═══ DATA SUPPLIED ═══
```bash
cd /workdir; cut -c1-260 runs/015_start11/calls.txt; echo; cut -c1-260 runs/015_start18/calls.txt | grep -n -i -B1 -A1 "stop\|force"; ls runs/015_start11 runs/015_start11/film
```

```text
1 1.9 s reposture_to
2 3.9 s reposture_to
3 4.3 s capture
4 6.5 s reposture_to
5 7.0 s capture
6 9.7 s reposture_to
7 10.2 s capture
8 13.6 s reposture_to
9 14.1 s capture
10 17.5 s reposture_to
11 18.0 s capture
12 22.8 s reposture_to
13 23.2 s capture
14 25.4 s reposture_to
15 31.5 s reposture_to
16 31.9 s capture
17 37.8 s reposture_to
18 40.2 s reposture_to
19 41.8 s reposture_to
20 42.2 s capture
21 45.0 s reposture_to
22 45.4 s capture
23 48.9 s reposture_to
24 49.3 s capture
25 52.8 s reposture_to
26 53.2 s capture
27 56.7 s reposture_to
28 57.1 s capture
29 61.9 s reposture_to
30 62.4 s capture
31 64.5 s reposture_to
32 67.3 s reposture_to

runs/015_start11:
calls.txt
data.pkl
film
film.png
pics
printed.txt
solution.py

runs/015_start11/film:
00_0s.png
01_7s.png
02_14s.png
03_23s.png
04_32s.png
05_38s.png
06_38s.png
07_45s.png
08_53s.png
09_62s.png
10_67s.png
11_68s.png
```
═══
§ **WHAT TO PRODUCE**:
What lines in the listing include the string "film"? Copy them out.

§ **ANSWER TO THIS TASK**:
cd /workdir; cut -c1-260 runs/015_start11/calls.txt; echo; cut -c1-260 runs/015_start18/calls.txt | grep -n -i -B1 -A1 "stop\|force"; ls runs/015_start11 runs/015_start11/film
film
film.png
runs/015_start11/film:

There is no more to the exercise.